Soldiering through Empire: Race and the Making of the Decolonizing Pacific
By Simeon Man

“This is a mind-blowing, landmark book. Simeon Man brilliantly shows how the freedom and dreams of the formerly colonized, the laboring classes, and the racially marginalized across the Asia Pacific and in the United States came to be mobilized toward the making of the U.S. empire and its perpetual state of war.”—Takashi Fujitani, author of Race for Empire: Koreans as Japanese and Japanese as Americans during World War II

Simeon Man uncovers the little-known histories of Filipinos, South Koreans, and Asian Americans who fought in Vietnam, revealing how U.S. empire was sustained through overlapping projects of colonialism and race making.

 

The Life of Paper: Letters and a Poetics of Living Beyond Captivity
By Sharon Luk

“This is a rigorous, beautifully written, and important work that significantly shifts our current understandings of the epistolary, ‘prison writing,’ and the reproduction of social life within spaces of racialized confinement and incarceration.”—Jodi Kim, author of Ends of Empire: Asian American Critique and the Cold War

Exploring the evolution of racism and confinement in California history, this ambitious investigation disrupts common understandings of the early detention of Chinese migrants, the internment of Japanese Americans, and the mass incarceration of African Americans in its meditation on modern development and imprisonment as a way of life and correspondence as a poetic act of reinvention.

 

Flavors of Empire: Food and the Making of Thai America
By Mark Padoongpatt

Flavors of Empire makes significant, original, and generative contributions to civic life by revealing the degree to which the U.S. racial order has been shaped by the direct and collateral consequences of U.S. warfare in Asia.”—George Lipsitz, author of How Racism Takes Place

Full of vivid oral histories and new archival material, Flavors of Empire  explores the factors that made foodways central to the Thai American experience. Starting with American Cold War intervention in Thailand, Mark Padoongpatt traces how informal empire allowed U.S. citizens to discover Thai cuisine abroad and introduce it inside the United States. He opens up the history and politics of Thai food for the first time, all while demonstrating how race emerges in seemingly mundane and unexpected places.
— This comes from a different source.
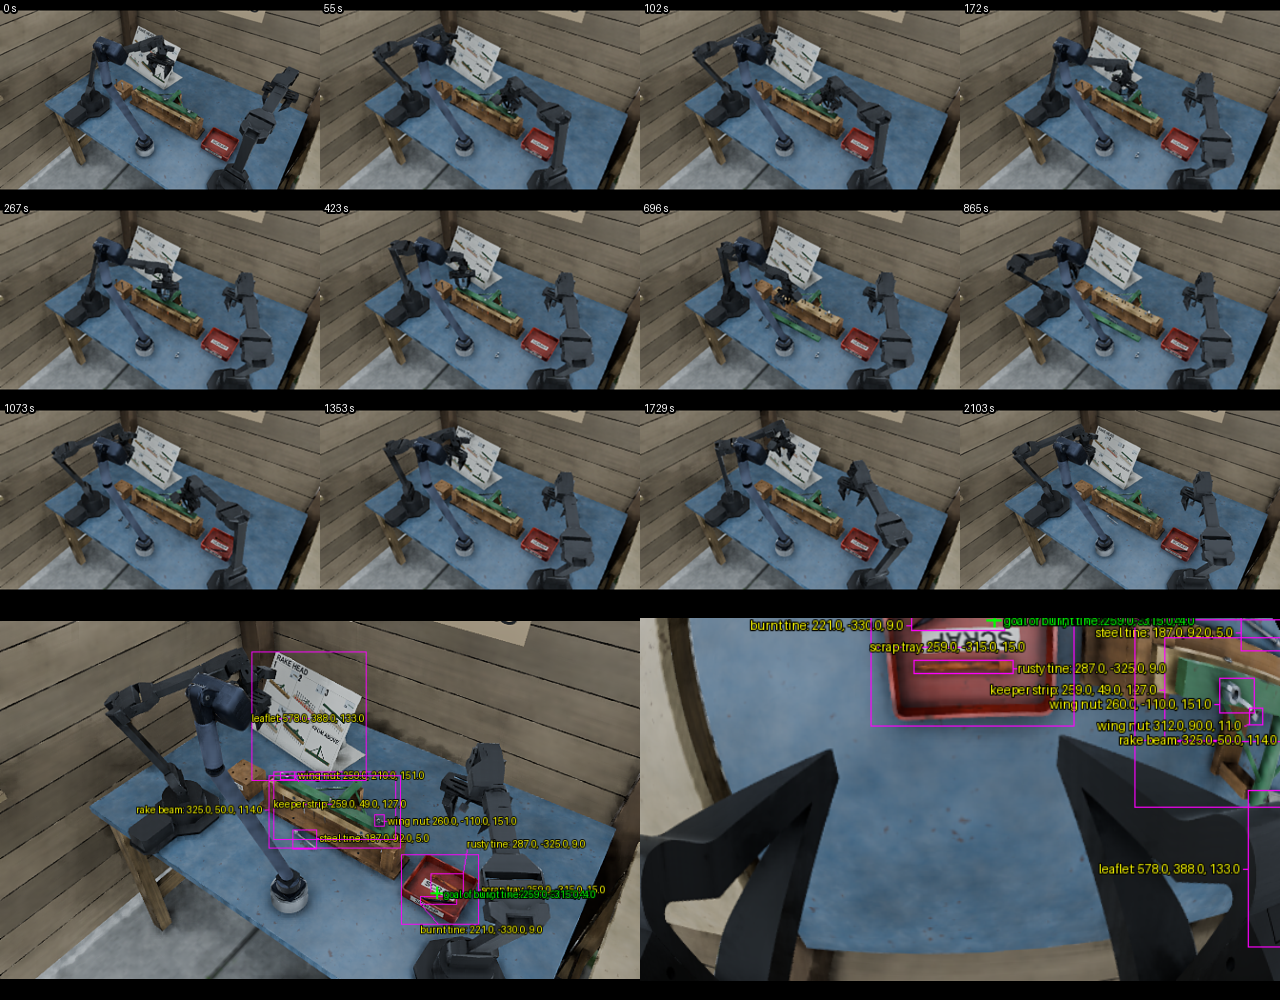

Trespassers?: Asian Americans and the Battle for Suburbia
By Willow Lung-Amam

“A timely primer for scholars and students as well as practitioners concerned with race and metropolitan development. Summing Up: Highly recommended.”—CHOICE

Trespassers? takes an intimate look at the everyday life and politics inside Silicon Valley against a backdrop of dramatic demographic shifts. Following one community over several decades as it transforms from a sleepy rural town to a global gateway and one of the nation’s largest Asian American–majority cities, it highlights the passionate efforts of Asian Americans to make Silicon Valley their home. With vivid storytelling, Trespassers? uncovers suburbia as an increasingly important place for immigrants and minorities to register their claims for equality and inclusion.

 

American History Unbound: Asians and Pacific Islanders
By Gary Y. Okihiro

American History Unbound offers extremely important approaches to rethinking the history of the United States, and takes its place in the recent trend of a globally aligned (US) historiography that questions the construct of, and attempts to break the concept of the ‘American Nation.”—Robert Kramm-Masaoka, H-Net Reviews

A survey of U.S. history from its beginnings to the present, American History Unbound reveals our past through the lens of Asian American and Pacific Islander history. In so doing, it is a work of both history and anti-history, a narrative that fundamentally transforms and deepens our understanding of the United States, world history, and oceanic worlds.

 

Braided Waters: Environment and Society in Molokai, Hawaii
By Wade Graham

Forthcoming December 2018; pre-order today

Braided Waters sheds new light on the relationship between environment and society by charting the history of Hawaii’s Molokai island over a 1,000-year period of repeated settlement. From the arrival of the first Polynesians to contact with 18th century European explorers and traders and beyond, to our present era, this study shows how the control of resources, especially water, in a fragile, highly variable environment, has had profound effects on the history of Hawaii. Wade Graham examines the ways environmental variation repeatedly shapes human social and economic structures and how, in turn, manmade environmental degradation influences and reshapes societies.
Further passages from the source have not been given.